The results from laboratory analysis done were complete blood count (normocytic moderate anemia with hemoglobin level of 10 g/dL and a mean corpuscular volume 87 fl., other cells' count were within normal ranges), serum for syphilis antibodies by Venereal Disease Research Laboratory (nonreactive), HIV rapid serological test (negative), scrotal and ocular ulcers' swabs for Gram staining (no bacteria found), renal function test (normal range), random blood glucose (5.1 mmol/L), and Pathergy test (negative). Oesophago-gastroduedenoscopy was also performed and was normal. The diagnosis of BD was made according to the ISGBD [9] basing on the presence of recurrent oral aphthae (>3 times in 1 year) together with recurrent genital aphthae and posterior uveitis with conjunctivitis.

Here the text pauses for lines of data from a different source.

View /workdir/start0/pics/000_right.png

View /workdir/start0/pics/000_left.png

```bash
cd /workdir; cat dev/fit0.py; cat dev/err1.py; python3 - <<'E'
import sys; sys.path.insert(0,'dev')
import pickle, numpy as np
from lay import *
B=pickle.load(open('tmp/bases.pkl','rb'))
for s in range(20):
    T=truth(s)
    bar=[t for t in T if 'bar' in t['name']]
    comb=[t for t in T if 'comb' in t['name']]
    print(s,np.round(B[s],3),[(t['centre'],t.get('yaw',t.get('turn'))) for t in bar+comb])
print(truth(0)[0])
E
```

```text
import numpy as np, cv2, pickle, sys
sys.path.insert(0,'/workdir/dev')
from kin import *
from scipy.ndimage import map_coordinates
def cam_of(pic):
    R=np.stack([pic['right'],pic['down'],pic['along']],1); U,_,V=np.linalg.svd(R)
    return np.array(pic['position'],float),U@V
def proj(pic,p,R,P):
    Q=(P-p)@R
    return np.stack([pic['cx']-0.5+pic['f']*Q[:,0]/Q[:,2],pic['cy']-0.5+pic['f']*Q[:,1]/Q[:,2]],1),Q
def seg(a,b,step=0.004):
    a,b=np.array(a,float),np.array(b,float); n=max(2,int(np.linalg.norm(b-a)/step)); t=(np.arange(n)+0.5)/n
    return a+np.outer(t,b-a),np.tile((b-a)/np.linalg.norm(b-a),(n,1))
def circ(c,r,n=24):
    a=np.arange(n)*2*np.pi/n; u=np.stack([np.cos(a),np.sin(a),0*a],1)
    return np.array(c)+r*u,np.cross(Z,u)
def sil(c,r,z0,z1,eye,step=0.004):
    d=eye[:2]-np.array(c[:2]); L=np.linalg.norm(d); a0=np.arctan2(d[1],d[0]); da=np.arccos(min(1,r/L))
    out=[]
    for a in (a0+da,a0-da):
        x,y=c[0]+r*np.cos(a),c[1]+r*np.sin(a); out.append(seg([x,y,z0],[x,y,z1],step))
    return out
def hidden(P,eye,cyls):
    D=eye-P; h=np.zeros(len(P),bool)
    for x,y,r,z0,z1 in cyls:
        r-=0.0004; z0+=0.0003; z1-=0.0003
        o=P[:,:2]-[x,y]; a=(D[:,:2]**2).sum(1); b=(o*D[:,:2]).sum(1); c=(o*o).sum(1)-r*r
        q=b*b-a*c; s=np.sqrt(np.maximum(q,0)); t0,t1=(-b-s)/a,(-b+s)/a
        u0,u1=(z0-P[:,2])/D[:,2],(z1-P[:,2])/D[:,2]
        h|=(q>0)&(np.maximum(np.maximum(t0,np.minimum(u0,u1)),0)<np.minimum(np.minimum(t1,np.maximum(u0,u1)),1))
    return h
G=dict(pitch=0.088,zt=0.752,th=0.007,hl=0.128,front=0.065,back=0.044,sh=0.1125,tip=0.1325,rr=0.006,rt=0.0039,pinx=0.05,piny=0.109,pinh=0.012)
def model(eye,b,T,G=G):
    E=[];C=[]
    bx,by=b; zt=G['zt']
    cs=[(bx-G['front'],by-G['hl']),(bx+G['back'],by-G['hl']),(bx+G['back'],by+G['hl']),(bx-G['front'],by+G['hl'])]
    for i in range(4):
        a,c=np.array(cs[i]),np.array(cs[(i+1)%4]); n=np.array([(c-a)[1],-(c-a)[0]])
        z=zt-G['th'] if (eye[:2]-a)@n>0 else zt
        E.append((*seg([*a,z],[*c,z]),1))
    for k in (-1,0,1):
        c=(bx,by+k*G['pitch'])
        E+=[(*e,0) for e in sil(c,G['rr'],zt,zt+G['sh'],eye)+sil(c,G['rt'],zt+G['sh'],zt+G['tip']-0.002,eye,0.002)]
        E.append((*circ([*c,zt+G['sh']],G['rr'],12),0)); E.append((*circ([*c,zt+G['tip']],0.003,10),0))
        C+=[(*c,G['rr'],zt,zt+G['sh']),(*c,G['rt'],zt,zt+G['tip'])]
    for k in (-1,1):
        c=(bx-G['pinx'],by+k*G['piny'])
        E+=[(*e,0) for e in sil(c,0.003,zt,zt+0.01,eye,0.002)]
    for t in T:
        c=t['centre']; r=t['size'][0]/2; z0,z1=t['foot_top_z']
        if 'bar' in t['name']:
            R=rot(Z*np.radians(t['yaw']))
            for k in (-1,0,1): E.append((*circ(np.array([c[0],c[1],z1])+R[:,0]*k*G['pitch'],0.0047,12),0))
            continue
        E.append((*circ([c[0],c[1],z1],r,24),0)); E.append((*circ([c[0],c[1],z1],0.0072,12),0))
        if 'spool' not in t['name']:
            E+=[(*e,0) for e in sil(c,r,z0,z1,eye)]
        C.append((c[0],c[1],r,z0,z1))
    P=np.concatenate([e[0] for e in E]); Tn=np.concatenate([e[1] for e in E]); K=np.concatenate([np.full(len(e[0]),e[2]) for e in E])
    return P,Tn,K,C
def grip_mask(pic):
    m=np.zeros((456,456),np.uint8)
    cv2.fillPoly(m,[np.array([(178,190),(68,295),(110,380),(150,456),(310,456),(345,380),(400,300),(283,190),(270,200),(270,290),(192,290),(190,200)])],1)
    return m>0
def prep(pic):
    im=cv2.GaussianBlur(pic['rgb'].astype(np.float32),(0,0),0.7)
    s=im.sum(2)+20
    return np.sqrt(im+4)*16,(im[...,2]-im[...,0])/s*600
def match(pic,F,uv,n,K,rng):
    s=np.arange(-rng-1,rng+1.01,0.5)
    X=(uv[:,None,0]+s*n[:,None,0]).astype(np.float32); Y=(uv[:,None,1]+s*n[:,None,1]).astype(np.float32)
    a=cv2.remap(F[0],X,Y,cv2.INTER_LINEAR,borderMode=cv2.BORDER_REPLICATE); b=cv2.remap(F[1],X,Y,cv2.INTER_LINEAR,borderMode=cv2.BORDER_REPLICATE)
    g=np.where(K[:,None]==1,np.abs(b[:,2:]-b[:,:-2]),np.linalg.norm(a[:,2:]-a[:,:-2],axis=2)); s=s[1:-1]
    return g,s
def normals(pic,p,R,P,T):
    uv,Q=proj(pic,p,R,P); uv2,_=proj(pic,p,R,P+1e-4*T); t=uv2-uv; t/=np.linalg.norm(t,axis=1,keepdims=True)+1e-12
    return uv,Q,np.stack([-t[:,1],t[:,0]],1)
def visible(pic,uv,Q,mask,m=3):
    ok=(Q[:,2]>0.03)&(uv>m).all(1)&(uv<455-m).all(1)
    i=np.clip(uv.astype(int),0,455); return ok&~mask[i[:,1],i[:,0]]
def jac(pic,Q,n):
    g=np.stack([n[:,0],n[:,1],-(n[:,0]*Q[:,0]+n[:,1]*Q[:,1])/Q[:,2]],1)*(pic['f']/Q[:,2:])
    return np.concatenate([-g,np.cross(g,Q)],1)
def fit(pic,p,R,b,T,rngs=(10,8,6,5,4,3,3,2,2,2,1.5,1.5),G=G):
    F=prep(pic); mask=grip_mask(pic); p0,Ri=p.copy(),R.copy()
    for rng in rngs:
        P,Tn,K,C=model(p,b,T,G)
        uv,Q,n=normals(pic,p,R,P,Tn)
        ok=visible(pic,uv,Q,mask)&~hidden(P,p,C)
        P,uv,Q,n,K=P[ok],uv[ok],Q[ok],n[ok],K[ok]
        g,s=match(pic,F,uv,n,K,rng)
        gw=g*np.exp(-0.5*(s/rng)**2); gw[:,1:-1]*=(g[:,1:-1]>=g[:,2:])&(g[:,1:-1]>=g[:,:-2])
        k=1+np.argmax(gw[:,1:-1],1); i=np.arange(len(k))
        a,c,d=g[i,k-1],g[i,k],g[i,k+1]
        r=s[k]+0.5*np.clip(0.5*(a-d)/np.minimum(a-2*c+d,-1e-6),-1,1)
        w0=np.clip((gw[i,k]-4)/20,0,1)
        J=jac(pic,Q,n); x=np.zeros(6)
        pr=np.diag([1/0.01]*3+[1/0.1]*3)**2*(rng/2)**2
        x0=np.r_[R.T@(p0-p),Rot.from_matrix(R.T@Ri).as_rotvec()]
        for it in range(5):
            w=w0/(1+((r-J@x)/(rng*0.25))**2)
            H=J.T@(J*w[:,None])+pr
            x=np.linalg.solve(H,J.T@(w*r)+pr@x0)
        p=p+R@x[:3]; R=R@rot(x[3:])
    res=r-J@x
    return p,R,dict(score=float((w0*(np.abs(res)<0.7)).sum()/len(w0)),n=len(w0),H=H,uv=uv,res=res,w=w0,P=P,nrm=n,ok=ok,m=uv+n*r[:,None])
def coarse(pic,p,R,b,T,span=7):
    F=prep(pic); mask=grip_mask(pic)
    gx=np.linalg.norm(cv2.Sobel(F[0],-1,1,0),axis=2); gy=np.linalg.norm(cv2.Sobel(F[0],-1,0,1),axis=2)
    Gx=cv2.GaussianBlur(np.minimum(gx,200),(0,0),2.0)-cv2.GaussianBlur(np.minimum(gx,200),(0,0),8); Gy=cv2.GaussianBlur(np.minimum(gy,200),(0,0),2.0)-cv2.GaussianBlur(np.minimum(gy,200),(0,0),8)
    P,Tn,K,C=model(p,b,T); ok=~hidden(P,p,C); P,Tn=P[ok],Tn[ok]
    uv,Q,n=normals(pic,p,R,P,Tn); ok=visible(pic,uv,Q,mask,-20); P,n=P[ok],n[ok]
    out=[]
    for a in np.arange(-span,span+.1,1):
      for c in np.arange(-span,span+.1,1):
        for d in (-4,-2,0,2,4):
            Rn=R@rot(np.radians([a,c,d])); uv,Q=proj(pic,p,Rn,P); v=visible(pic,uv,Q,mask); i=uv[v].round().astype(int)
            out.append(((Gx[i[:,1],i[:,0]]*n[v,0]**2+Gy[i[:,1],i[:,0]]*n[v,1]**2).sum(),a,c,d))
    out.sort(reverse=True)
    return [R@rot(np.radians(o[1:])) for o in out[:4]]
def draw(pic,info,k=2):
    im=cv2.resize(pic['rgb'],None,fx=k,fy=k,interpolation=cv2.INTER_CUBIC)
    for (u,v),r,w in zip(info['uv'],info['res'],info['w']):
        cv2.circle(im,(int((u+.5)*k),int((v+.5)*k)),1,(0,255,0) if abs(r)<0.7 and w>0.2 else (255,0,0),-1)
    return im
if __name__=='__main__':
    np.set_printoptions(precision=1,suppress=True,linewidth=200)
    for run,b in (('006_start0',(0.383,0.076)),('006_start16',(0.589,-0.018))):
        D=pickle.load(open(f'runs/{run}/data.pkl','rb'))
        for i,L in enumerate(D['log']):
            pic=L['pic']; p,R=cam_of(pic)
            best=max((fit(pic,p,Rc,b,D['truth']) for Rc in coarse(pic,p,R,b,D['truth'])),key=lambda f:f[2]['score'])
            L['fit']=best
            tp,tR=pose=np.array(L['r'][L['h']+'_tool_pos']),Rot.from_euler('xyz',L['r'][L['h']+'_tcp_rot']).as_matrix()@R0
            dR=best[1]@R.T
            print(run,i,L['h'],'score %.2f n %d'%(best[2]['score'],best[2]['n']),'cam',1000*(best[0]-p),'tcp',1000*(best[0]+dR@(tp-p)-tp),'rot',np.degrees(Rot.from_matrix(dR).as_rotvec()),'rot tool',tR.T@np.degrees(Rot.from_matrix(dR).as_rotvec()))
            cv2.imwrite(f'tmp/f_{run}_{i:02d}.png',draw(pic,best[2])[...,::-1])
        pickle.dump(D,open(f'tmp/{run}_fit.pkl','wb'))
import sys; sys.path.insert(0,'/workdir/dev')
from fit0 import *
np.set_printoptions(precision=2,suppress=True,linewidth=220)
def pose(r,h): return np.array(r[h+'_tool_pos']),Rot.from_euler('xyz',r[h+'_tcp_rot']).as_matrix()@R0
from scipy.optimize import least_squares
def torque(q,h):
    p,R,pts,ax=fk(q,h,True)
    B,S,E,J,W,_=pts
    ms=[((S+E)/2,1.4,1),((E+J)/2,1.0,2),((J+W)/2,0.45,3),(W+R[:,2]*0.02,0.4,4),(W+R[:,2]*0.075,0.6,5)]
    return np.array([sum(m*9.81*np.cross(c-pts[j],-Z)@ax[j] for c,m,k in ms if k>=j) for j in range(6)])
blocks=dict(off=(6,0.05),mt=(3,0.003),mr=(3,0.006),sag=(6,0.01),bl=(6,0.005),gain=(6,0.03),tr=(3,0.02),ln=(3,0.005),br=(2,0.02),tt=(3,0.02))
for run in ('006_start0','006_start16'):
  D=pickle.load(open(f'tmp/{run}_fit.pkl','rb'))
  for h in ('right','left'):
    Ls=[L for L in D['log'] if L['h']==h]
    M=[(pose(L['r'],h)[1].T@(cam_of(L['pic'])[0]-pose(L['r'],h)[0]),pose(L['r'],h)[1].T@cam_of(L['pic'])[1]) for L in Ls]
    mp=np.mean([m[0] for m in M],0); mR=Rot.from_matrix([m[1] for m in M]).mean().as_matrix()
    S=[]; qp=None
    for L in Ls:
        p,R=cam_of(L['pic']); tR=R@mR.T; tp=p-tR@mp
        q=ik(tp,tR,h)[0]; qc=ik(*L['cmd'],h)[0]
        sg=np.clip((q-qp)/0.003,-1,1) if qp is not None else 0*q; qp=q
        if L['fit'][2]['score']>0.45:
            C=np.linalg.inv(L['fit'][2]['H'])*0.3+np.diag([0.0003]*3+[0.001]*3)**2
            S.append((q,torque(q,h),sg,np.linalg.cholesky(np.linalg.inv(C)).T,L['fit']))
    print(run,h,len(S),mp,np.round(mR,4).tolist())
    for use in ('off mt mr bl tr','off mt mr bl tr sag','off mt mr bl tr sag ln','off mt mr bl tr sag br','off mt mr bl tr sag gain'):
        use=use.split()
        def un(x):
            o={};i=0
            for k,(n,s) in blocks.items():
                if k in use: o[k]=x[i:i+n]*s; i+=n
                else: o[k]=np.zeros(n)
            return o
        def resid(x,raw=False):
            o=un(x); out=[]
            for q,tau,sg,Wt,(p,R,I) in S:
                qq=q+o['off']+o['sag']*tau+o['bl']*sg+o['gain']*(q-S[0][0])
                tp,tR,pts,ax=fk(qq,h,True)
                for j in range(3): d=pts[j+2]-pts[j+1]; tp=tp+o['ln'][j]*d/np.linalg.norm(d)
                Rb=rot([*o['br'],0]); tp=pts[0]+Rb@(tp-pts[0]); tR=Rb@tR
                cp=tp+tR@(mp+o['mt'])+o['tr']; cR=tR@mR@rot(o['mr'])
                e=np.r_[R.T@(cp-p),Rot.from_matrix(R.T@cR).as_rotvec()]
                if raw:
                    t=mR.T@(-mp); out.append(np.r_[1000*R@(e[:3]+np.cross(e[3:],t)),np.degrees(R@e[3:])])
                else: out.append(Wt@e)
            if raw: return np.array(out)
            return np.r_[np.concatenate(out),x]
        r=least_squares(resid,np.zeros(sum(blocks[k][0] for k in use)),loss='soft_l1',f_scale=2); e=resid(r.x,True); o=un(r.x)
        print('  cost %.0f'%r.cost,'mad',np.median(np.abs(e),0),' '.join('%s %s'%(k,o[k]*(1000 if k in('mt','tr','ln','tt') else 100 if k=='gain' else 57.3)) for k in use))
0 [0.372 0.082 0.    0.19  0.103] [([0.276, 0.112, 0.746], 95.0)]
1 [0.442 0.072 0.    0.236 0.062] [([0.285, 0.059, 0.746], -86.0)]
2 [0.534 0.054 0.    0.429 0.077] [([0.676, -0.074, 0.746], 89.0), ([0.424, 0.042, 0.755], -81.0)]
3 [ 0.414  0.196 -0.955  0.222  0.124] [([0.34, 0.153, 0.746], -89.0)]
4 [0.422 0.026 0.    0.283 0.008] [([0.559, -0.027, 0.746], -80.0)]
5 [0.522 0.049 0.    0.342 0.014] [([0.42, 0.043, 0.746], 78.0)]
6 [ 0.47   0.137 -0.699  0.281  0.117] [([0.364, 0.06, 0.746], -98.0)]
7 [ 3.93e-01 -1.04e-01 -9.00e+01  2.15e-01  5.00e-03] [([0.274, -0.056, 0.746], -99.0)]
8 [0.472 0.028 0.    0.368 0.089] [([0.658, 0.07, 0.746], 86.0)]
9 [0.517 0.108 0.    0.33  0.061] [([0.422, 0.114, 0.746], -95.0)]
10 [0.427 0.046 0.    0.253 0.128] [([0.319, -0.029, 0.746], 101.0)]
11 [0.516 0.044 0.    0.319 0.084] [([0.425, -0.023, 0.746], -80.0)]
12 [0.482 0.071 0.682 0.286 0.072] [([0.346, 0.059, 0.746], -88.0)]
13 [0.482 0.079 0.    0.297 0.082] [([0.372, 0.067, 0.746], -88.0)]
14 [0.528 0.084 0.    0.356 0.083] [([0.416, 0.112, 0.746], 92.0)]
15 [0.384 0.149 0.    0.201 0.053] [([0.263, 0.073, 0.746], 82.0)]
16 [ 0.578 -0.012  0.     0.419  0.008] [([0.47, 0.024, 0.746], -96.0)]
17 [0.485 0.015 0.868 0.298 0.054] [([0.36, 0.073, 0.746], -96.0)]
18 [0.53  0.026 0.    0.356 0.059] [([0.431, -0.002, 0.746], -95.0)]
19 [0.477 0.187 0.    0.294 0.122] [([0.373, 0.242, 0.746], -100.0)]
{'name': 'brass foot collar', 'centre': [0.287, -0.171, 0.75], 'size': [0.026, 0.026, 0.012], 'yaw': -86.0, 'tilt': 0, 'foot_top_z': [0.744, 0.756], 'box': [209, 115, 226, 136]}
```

We treated this patient with intravenous dexamethasone 12 mg 8 hourly for 5 days followed by oral prednisolone 30 mg 12 hourly for 30 days then tapered gradually over 30 days. We also gave erythromycin eye ointment two drops 8 hourly for 7 days. Toward the end of the first week of corticosteroid therapy, the patient started improving significantly and the ulcers were completely healed after 18 days of medications. The patient was discharged from the hospital on day 21. He was followed up in the outpatient clinic on days 30, 60, and 90 as well as at sixth month and 1 year and without any recurrence of the ulcers or conjunctivitis (Fig. 2).

image

Figure 2. Pictures of the (A) eyelids and (B) scrotum showing good response to therapy 1 month after the initiation of corticosteroid therapy.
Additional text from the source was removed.